Меняются культурные ценности и поколения. Имперского Петра – Медного всадника у детей и подростков затмил Петр – монстр работы Михаила Шемякина. Высоченный урод с крошечной яйцевидной головкой и длинными-предлинными паучьими пальцами, словно сбежавший из Кунсткамеры, восседает посреди Петропавловки. Галдящие тинейджеры громоздятся к нему на колени и гладят императора по темечку. Руки и колени статуи отполированы до блеска. На Медного всадника никто, к счастью, влезть не пытается: значит, новой русской революции не будет… Все реже в речи петербургского жителя слышится «парадное» вместо безликого и всеобщего «подъезда» или «что» с начальным «ч», а не «ш» – знаки отличия коренных обитателей Петрополя. Они понемногу становятся достоянием анекдотов: «Человек садится в поезд на Московском вокзале и обращается к проводнику: “Простите, можно у Вас попросить чтопор?”» Петербург для постороннего, насмотревшегося криминальных сериалов, – теперь скорее «бандитский», чем «культурный». А также – кузница кадров для верхов российской власти. Но пока парит ангел на Петропавловском шпиле и плывет золотой кораблик над Адмиралтейством, пока хотя бы кто-нибудь читает «Медного всадника», петербургские повести Гоголя или стихи Мандельштама, – лик этого города не растворится в небытии.

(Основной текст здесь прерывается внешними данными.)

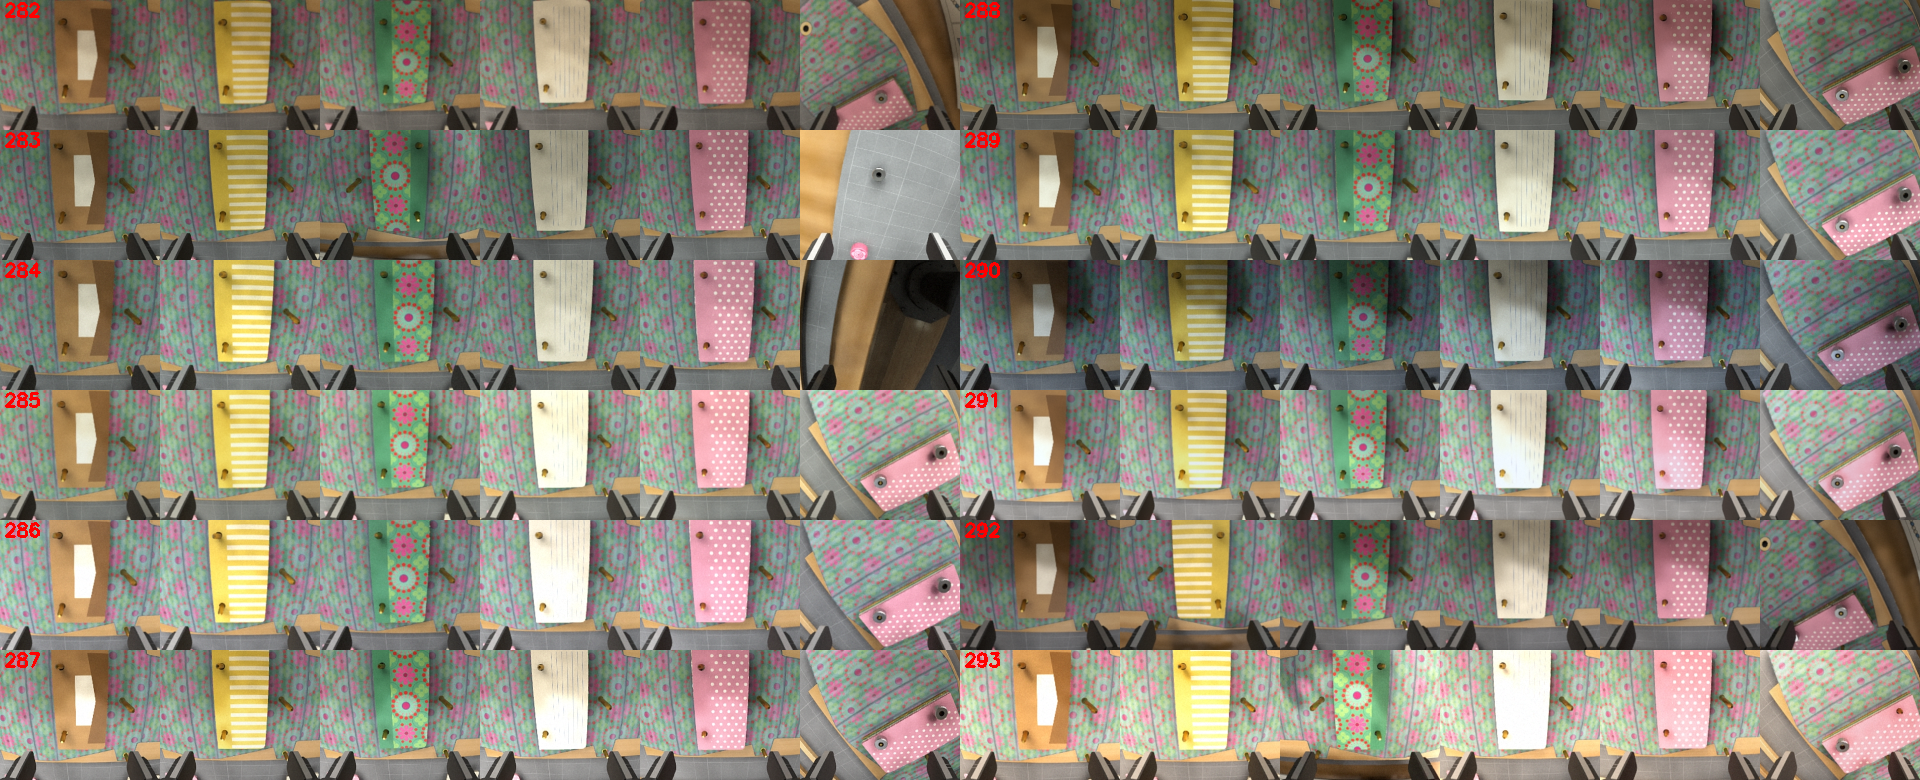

А миф о Петербурге – миражном, «умышленном» городе исчез не совсем. Город словно растворился в двух своих именах – петровском (старом, то есть… тьфу… новом) и советском (новом… ой, нет… старом). Санкт-Петербург – столица Ленинградской области. Приехать в него из Москвы можно, сев в поезд на Ленинградском вокзале. Возможно, ваш поезд прибудет не в город, а в низменную местность, поросшую кустиками да чахлыми карликовыми елями. Но не отчаивайтесь: когда туман рассеется, вы точно увидите бронзового всадника на жарко дышащем, загнанном коне. Достоевский обещал.
Филологические этюды
I
Он лежал, полуприкрыв глаза и прислонившись к сосновому пню. Сосновые иглы, густо устлавшие пень и зацепившиеся в складчатой коре, слегка щекотали шею. Неутомимый муравей полз вверх по панталонам. Александр сбил его на траву легким щелчком. «Как странно, – подумал в полудреме. – Слова “панталоны” на русском нет, а сами панталоны есть…»
В жарком поздневесеннем мареве слегка подрагивали уже привычные, поднадоевшие и невыразимо близкие сердцу картины: вдали перед ним пестрели и цвели луга и нивы золотые, мелькали села; по лугу бродили коровы. Прелестный уголок… приют спокойствия трудов и вдохновенья, – как сказал бы чувствительный поэт, поклонник сентиментального швейцарца Руссо. Тьфу ты черт, да ведь это он сам некогда написал… «Зеленой сетью трав подернут сонный пруд…» Нет, дурная строка: сеть трав – манерная метафора, да и пруд зарос не водяной травой, а ряской. Не забыть сказать управляющему: пусть почистят…
Затылок наливался тяжестью и слегка побаливал: напоминали о себе шесть рюмок водки, неосторожно выпитые вчера в гостях у старого арапа Петра Абрамыча. Как там бишь говаривали о двоюродном деде его рабы: «Опять черный арап сидит на своем черном камне и думает свои черные думы»? Совсем черный арап, старый черт…
Солнце пекло, мысли в голове мешались. Внезапно иное воспоминание захватило его и запечатлелось в полувоздушном образе. Лицо его запылало, губы словно вновь ощутили прикосновение ее уст, солоновато-сладкий вкус ее лобзаний. Тело заныло сладкой истомой. Анна, Анна!.. В ответ – тишина… Ноющая дрожь охватила пальцы, которые словно просились к перу. «Я помню чудное мгновенье, Передо мной явилась ты… Как, как… та-та-та-та виденье… Как гений чистой красоты». Ай да Пушкин, ай да сукин сын!.. Постой-ка, «гений… чистой красоты». Да это ведь уже было! Жуковский! Точно, Жуковский… Ах подлец, обокрал меня… Нашел мои слова прежде меня…
«Воспоминанье в ночной тиши о тепле твоих… когда уснула». Что за варварский стих пришел на ум, экая барковщина, черт меня побери!..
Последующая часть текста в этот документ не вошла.